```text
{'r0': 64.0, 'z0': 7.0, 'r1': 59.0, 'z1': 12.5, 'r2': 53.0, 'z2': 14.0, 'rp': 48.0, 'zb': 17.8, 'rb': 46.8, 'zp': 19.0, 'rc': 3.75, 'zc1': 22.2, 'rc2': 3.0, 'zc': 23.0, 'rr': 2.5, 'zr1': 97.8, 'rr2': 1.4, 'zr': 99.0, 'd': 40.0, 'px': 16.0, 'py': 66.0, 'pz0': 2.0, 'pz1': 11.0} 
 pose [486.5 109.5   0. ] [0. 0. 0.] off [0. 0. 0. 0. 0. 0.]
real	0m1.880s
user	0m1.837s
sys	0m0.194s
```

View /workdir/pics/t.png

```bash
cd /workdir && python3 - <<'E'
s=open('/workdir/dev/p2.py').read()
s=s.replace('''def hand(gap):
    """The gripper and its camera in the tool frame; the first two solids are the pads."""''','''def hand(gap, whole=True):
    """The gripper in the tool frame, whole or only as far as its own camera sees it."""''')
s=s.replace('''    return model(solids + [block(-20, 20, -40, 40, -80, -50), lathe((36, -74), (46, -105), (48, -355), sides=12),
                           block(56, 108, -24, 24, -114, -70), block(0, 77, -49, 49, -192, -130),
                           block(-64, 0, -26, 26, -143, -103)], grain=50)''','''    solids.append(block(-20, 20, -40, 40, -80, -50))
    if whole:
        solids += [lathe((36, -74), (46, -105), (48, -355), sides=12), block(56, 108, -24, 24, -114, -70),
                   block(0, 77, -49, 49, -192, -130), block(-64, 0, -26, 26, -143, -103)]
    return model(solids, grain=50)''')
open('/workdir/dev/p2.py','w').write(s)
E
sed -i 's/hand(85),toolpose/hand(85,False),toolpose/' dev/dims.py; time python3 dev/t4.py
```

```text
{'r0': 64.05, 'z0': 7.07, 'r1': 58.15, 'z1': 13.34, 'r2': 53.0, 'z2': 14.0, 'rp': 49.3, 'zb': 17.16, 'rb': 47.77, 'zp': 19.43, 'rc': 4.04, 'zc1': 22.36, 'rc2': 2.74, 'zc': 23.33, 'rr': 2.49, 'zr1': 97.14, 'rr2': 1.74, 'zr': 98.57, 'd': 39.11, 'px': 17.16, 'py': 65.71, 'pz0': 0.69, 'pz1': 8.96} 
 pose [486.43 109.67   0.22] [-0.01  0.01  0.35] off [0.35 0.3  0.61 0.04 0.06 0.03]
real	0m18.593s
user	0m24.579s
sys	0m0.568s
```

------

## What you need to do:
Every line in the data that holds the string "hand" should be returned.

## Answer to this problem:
s=s.replace('''def hand(gap):
    """The gripper and its camera in the tool frame; the first two solids are the pads."""''','''def hand(gap, whole=True):
sed -i 's/hand(85),toolpose/hand(85,False),toolpose/' dev/dims.py; time python3 dev/t4.py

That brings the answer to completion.